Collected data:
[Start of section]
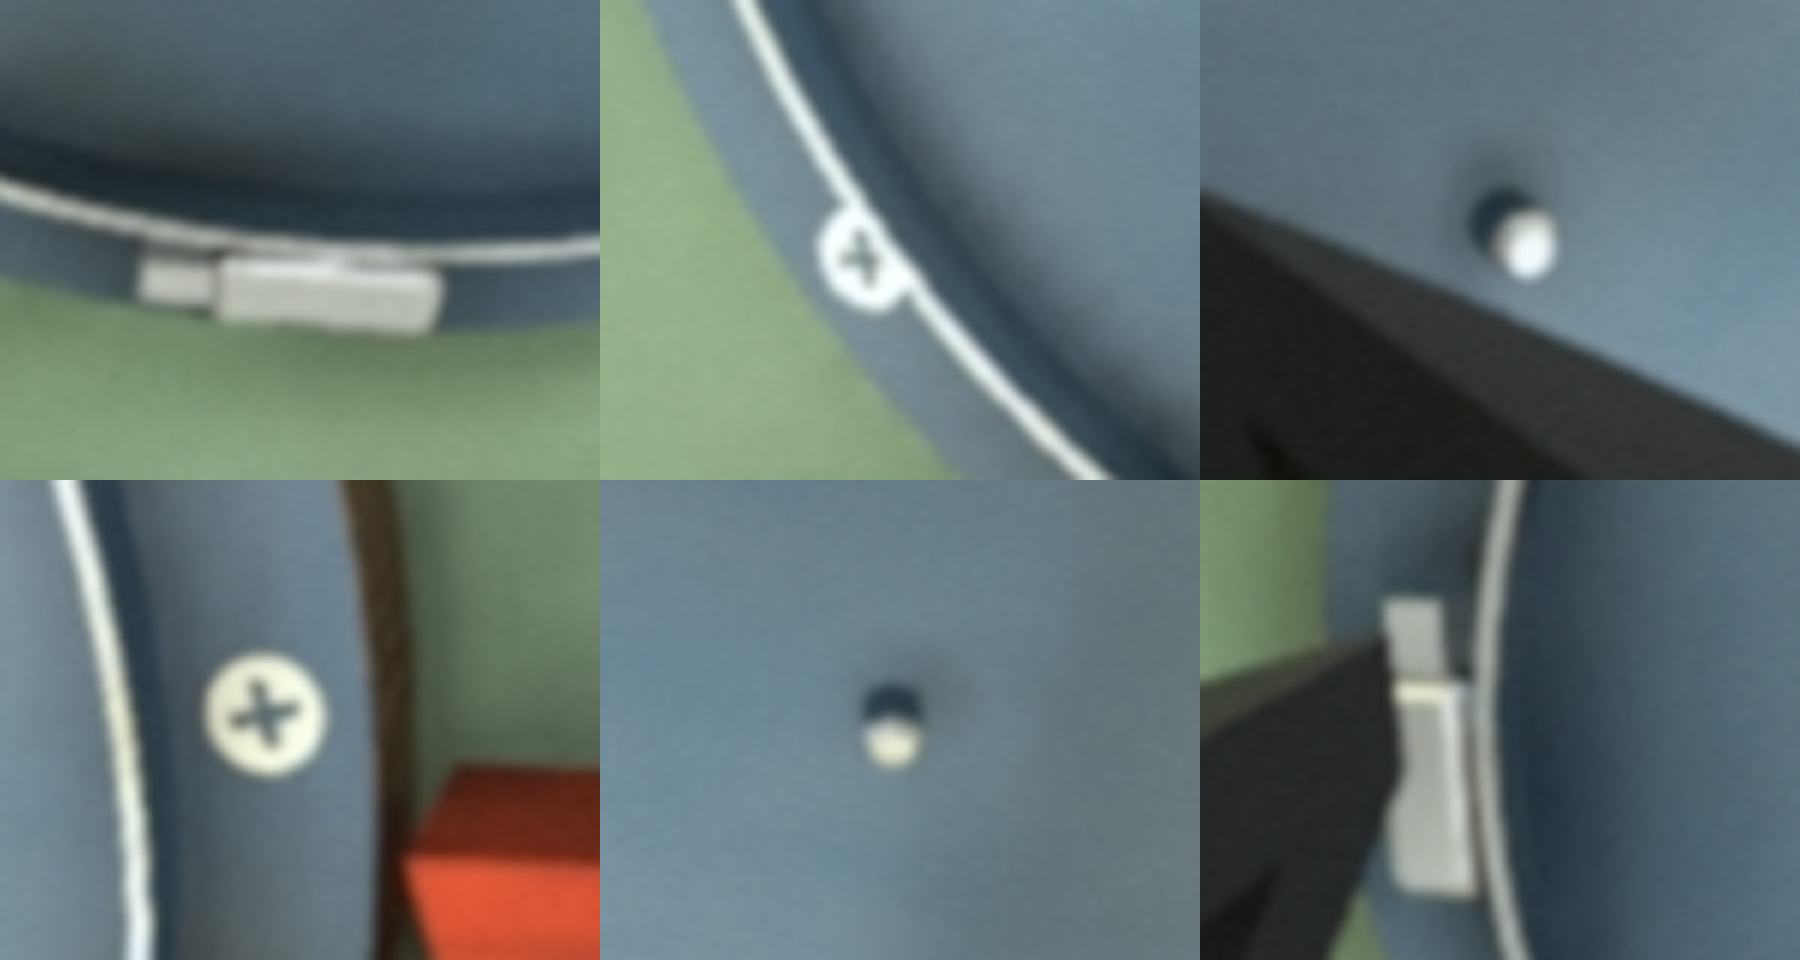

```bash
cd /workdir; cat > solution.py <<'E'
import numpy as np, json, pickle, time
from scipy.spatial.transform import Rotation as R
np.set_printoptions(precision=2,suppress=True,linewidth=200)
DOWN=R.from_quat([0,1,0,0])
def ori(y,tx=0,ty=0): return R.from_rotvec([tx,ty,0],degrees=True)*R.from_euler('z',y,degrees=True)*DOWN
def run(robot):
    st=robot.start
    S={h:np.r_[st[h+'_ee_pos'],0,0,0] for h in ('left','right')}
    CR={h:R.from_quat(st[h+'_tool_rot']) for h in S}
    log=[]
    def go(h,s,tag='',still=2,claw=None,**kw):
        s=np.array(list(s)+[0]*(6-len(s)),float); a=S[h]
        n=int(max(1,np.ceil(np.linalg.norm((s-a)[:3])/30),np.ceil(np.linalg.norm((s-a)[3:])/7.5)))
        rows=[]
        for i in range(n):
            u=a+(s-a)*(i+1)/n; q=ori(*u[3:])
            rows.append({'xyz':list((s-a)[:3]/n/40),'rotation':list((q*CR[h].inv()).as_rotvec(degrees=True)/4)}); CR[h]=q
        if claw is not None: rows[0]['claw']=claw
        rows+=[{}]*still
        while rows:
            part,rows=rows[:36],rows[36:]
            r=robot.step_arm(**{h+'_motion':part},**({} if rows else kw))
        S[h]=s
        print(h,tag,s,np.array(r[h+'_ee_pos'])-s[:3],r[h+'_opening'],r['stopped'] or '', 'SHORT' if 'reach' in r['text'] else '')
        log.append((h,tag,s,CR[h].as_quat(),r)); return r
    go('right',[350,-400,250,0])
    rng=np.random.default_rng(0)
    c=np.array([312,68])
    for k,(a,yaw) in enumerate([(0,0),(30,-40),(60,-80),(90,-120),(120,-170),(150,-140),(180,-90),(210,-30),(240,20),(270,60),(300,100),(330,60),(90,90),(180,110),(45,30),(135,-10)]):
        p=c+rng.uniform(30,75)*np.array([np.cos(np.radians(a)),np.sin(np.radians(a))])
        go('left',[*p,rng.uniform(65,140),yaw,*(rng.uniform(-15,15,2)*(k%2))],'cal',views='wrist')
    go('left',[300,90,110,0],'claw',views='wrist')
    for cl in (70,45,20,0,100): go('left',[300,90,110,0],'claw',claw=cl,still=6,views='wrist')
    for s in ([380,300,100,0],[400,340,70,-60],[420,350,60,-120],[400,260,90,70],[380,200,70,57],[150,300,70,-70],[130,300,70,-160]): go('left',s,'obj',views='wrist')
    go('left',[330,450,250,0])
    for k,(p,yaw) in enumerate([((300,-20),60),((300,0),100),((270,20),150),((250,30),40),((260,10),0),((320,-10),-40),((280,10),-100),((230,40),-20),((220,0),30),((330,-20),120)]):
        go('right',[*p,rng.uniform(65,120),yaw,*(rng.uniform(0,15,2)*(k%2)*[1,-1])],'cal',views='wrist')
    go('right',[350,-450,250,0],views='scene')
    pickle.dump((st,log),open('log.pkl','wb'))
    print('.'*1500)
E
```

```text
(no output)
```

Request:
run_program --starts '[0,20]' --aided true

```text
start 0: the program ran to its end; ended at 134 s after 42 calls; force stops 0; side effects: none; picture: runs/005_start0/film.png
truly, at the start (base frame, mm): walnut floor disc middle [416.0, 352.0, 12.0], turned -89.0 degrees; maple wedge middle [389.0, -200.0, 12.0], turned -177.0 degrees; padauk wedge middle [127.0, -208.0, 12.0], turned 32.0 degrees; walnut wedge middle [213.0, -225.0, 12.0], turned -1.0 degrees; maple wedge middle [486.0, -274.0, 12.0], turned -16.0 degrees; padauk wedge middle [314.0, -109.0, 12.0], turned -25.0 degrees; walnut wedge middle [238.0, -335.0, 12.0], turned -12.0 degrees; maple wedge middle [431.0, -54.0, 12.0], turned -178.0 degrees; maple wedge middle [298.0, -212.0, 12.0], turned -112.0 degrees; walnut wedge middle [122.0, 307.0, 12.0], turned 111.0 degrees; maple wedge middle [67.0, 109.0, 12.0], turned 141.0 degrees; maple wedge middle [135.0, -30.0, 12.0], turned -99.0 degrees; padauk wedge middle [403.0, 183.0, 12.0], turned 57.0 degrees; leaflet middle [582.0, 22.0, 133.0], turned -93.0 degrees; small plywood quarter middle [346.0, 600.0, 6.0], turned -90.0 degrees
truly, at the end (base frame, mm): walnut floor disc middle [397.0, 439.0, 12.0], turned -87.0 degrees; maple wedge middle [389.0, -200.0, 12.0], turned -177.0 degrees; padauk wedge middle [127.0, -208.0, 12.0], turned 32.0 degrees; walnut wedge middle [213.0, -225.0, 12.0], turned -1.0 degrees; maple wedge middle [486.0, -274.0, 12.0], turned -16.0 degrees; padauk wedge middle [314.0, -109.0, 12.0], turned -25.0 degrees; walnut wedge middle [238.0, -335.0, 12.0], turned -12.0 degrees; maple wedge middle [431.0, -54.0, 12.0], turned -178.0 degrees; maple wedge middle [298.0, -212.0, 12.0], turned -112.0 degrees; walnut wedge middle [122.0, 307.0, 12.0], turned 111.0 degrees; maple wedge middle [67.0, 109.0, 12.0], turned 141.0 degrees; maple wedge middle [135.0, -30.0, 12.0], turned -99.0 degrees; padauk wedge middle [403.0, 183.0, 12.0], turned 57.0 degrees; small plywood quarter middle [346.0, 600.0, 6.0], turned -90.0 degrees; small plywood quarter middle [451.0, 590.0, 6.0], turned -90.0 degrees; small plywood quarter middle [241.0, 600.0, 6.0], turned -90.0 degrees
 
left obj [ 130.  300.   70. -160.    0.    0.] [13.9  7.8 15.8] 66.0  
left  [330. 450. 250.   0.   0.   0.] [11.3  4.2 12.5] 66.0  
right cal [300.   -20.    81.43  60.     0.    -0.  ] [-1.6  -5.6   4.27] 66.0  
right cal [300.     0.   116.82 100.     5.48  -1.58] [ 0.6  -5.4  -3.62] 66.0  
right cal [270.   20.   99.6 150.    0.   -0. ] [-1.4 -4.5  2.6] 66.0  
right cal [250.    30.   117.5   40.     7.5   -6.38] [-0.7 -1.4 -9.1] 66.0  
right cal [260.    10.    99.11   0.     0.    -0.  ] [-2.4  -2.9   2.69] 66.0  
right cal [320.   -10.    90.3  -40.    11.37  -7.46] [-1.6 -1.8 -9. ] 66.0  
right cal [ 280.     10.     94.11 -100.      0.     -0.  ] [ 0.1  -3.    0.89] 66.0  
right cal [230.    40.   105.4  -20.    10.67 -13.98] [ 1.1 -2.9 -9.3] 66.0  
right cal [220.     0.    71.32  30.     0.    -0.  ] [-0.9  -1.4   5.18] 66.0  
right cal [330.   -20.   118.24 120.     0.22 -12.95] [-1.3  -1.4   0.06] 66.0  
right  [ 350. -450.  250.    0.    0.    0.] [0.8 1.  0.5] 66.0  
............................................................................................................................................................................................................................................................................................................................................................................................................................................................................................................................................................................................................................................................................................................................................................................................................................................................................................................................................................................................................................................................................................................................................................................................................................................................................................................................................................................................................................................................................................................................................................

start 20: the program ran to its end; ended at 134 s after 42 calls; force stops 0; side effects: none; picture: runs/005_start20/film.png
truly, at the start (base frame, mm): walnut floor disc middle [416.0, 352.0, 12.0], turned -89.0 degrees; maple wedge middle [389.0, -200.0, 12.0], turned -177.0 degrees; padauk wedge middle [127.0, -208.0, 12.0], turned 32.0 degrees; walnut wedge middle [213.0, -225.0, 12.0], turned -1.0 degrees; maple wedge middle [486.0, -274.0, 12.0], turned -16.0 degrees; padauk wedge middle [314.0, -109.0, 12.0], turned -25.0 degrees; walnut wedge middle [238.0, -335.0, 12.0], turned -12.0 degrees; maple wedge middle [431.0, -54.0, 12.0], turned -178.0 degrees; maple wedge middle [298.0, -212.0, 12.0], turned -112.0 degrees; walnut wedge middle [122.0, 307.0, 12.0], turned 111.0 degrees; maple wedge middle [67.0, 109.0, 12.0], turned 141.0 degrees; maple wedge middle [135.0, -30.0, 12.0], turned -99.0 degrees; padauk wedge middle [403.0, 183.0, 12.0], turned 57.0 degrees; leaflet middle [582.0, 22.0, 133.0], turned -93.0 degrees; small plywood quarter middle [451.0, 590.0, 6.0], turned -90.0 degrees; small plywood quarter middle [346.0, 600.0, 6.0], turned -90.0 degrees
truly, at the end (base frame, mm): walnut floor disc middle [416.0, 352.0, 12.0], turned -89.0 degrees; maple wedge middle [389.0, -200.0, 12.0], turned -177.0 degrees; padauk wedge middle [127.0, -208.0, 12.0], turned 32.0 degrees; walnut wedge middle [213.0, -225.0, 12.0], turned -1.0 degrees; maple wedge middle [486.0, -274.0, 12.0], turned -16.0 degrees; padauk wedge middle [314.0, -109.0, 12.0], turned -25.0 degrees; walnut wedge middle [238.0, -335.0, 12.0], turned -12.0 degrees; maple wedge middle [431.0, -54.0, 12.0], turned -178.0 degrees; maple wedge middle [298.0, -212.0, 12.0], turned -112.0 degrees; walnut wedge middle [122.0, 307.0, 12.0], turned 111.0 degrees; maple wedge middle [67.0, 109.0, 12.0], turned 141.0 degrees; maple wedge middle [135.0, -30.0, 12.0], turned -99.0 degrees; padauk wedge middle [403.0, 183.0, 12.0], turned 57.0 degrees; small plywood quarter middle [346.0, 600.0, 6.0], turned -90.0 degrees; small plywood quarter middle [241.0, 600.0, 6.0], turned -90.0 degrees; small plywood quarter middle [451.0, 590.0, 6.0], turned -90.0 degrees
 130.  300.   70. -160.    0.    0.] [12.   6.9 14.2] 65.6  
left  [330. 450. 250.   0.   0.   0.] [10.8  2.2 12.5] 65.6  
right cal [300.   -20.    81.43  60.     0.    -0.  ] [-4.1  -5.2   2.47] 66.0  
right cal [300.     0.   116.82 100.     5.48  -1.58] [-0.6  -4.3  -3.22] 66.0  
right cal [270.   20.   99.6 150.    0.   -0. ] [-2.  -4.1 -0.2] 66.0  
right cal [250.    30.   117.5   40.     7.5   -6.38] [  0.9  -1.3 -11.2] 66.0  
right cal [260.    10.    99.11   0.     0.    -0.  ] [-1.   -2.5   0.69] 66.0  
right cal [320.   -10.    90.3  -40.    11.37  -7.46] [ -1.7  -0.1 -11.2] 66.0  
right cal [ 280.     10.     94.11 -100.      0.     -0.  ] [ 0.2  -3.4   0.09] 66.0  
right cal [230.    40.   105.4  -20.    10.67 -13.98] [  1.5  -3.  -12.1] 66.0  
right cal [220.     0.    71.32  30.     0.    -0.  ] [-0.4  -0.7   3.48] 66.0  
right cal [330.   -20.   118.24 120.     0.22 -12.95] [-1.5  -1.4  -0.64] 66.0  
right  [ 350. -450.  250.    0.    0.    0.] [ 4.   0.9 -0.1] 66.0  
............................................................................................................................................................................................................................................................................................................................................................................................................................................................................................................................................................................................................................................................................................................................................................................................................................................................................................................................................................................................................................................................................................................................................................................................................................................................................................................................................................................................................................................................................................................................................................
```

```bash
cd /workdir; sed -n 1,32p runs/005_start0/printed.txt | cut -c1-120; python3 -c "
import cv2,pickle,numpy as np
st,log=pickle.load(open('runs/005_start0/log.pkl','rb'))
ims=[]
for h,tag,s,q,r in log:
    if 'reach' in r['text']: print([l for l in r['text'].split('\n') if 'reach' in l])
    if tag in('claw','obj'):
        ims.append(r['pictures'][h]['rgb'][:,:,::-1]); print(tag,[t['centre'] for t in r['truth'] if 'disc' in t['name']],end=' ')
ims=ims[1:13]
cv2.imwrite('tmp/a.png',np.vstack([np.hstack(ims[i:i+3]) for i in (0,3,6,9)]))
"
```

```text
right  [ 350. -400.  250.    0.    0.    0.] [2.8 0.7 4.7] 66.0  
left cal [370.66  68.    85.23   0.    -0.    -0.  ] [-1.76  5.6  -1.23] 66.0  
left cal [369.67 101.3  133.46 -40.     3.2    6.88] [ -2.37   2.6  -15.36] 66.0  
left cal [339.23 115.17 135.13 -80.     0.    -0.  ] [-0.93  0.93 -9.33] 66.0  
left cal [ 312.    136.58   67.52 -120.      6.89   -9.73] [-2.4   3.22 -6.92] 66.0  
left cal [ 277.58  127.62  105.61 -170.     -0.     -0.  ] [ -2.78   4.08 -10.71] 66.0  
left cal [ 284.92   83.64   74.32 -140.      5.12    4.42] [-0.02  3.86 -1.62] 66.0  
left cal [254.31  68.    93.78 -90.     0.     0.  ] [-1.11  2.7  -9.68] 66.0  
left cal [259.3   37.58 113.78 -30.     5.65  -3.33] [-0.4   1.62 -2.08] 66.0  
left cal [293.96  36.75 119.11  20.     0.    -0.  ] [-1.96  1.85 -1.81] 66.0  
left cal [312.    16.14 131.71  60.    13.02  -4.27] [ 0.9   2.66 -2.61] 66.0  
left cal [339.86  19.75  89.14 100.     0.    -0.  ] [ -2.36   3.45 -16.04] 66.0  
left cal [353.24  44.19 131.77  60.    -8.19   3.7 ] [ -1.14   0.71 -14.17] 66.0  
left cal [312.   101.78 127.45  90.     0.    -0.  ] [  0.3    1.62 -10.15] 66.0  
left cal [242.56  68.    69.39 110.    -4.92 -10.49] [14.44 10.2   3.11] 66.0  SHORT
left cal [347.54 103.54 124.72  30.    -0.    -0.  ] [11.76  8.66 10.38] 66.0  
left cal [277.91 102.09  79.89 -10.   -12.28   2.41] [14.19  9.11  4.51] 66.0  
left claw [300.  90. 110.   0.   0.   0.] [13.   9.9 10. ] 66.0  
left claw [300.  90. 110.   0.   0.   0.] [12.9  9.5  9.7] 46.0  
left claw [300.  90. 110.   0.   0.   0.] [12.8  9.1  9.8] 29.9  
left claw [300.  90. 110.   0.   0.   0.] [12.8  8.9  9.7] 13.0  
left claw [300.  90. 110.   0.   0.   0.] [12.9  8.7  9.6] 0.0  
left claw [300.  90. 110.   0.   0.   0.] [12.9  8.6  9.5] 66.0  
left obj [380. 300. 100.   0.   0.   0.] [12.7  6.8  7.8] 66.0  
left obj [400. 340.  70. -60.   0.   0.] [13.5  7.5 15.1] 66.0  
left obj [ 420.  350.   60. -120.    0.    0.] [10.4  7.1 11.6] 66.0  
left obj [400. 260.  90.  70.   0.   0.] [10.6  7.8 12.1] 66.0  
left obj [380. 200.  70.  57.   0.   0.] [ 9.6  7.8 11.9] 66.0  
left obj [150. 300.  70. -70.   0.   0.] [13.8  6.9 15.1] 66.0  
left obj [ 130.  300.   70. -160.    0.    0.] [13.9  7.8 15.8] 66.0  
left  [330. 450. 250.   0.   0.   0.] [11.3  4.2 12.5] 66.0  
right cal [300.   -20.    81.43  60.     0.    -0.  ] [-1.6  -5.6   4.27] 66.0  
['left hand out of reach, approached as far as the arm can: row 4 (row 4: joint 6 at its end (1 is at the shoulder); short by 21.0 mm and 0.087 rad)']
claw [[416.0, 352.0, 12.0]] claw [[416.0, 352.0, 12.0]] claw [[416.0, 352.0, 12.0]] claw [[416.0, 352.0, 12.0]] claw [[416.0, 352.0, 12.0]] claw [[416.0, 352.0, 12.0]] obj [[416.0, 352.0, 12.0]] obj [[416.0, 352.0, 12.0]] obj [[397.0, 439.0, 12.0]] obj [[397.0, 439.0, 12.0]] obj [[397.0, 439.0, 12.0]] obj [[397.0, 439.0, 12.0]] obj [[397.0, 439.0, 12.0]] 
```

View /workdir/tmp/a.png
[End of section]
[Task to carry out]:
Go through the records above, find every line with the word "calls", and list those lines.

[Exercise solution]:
start 0: the program ran to its end; ended at 134 s after 42 calls; force stops 0; side effects: none; picture: runs/005_start0/film.png
start 20: the program ran to its end; ended at 134 s after 42 calls; force stops 0; side effects: none; picture: runs/005_start20/film.png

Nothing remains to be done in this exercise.